The next challenge of developing East Rohan was one that had been nagging at me for a while: can we really make such an enormous, (mostly) treeless plain without things getting visually boring? In the past, we’ve tried to include many different biomes in a small area (just look at Dunland and the Great River), but the lore of Rohan limits our palettes more than that. That meant getting much more creative with what we could work with, and finding different ways to interpret “grasslands.” Each Riding got its own personality, and different inspirations from the real world. The Wold became almost prairie-ish, all golds and rusts, fading down to green-yellow pastures in the Norcrofts, then growing dark, rich, and damp as it slopes, gently, to the fertile waterlands of the Sutcrofts. The Entwash Vale, meanwhile, is all grey-green downs and willowy marshes along the river’s edge, as Tolkien described the area in the book. Trees are scarce everywhere, except for a few isolated patches. Crumbling stone and meadows of wildflowers are what break up most of this part of the Mark, not forests – Fangorn excepted, of course.

Giving the land of each Riding its own character also helped define the Riders who live there. The Men of the Wold, who live right on the hardscrabble edge of the Mark, are rough, crude, and self-sufficient, for instance. The Sutcrofters, dwelling in what is essentially the kingdom’s breadbasket, are more cultured and less warlike (for Rohirrim, anyway) -- civilized but complacent. They even built their chief village of Snowbourne amongst the ruins of an old Númenórean citadel – this was once the province of Calenardhon, after all, and traces of Gondor remain even now.

In the meantime, a facet of development we’ve never had to deal with before stems from the nature of Rohan itself: this is a huge, functioning kingdom with its own culture, rather than a crumbling remnant of some past civilization like most of Eriador, or a gang of warring tribes like Dunland. Tolkien depicts aspects of it vividly in the books, but there’s also a lot he doesn’t cover.
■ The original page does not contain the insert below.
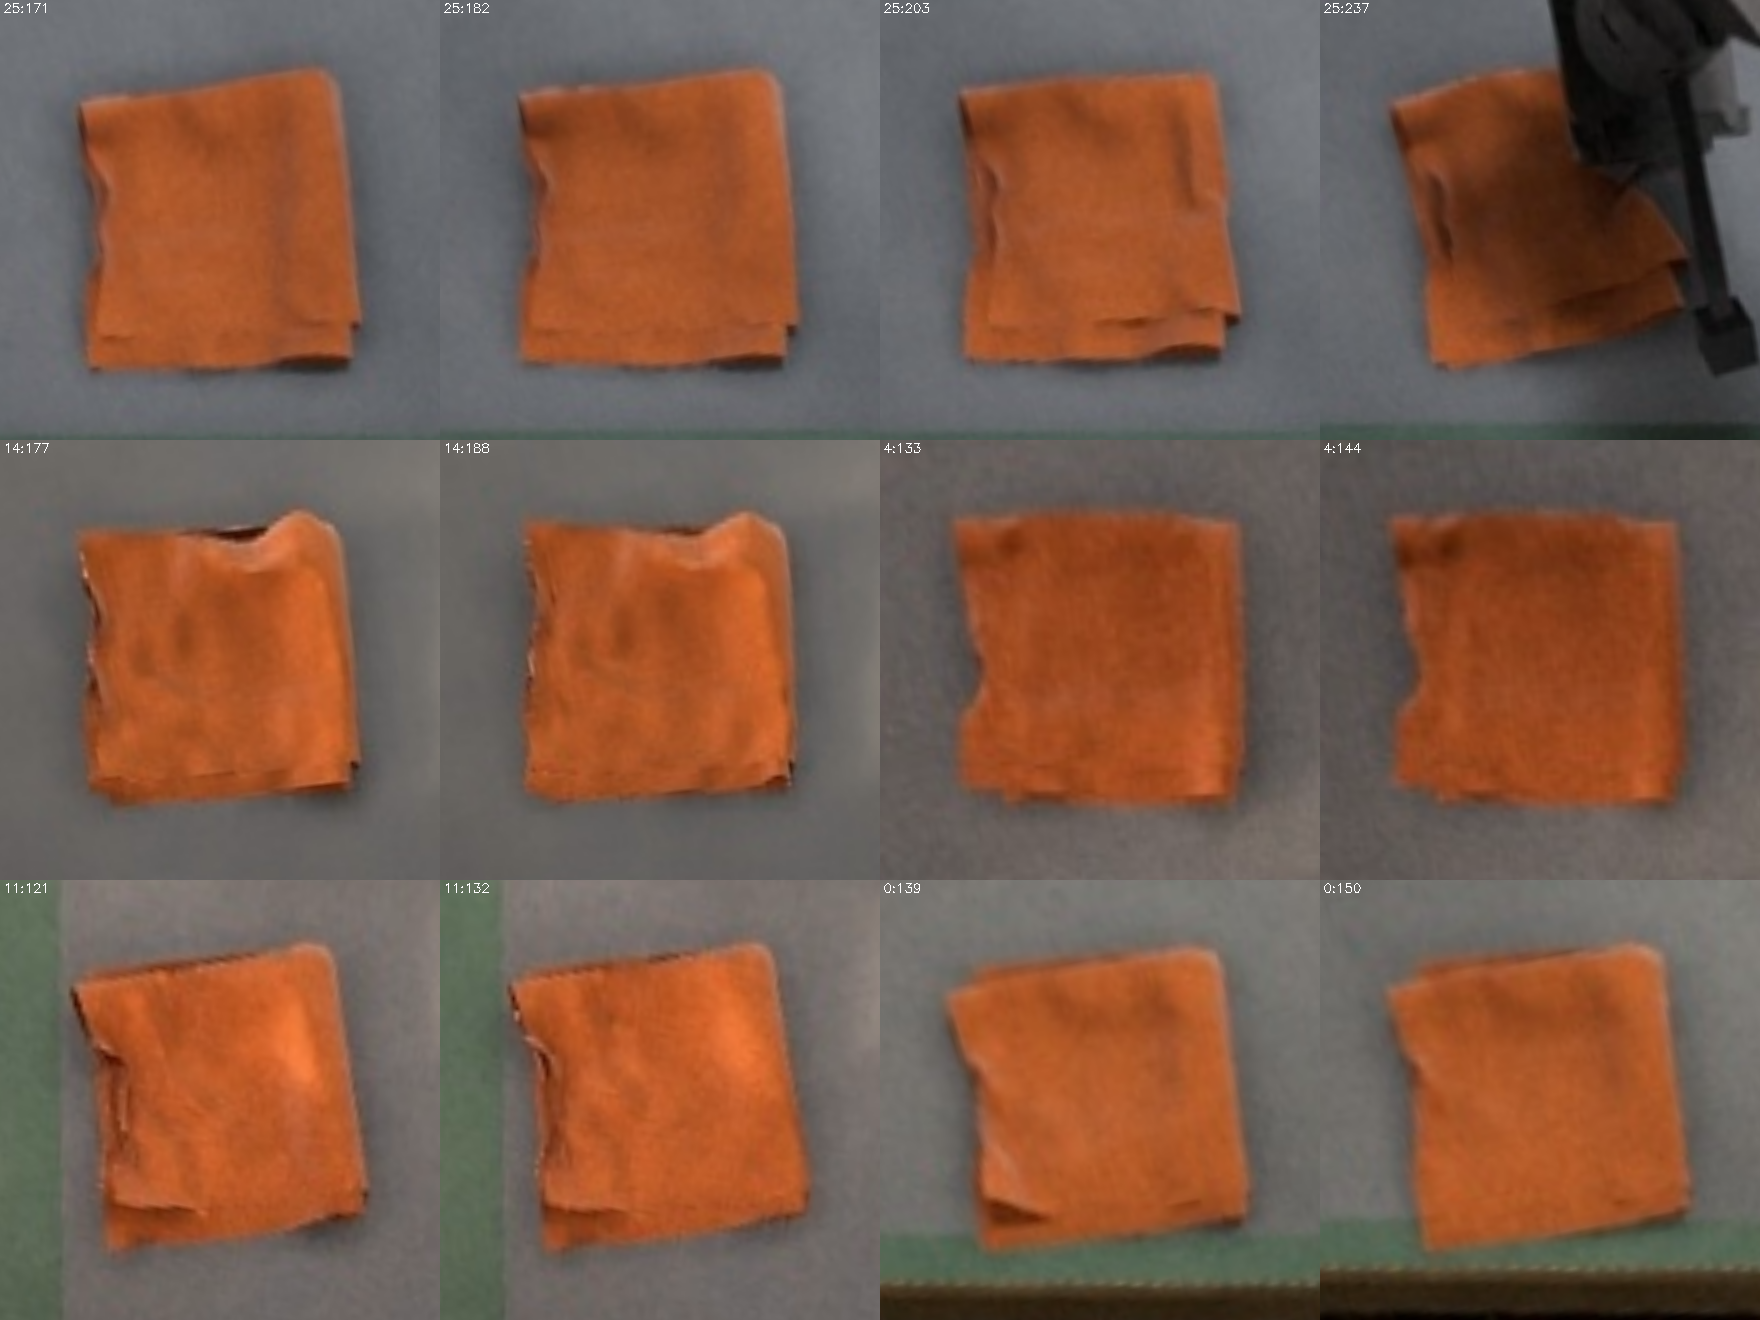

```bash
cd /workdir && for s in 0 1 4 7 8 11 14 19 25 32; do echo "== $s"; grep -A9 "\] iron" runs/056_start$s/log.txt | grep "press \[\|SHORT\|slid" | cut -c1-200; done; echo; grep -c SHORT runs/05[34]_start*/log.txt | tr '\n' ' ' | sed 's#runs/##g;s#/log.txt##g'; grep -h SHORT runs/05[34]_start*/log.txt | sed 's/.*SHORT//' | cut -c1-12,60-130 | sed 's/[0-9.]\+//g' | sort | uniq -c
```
Almost every man we meet in the books is a lord or warrior, for instance, and the only woman we encounter is, essentially, a princess. But how do the common folk live? What do they do for fun? What do Rohirrim eat? What are their laws, and how do they punish criminals? What heraldic symbols do they use, beyond the horse and sun we see in the books? What’s their artwork and music like? How do they tell stories when written language is limited to occasional runes? In what ways is their speech different from other cultures? What’s life like for women and children? Over the course of a couple weeks, I researched and compiled a, frankly, alarmingly large (and still growing!) guide to all things Rohirric, drawing from the cultures that inspired Tolkien – the Anglo-Saxons and the Goths. It’s a huge beast, and only a little of it will ever come to the forefront in the game, but every designer can use it as a foundation for the content he or she creates.

So that’s East Rohan: plenty of wide-open space for mounted combat. Heroic warriors fighting a hopeless battle against enemies on all sides (not just Isengard – Mordor and the Easterlings have beset the Horse-lords for a much longer time). Villages and fortresses put to the torch, good people scattered, their faith in their ailing king broken. And a desperate need for heroes, even people the Horse-lords have never trusted (or heard of) before.

And now, as the design team continues to refine and polish the east, it’s time for me to start looking across the Entwash. The Westemnet (and Fangorn!) isn’t going to build itself.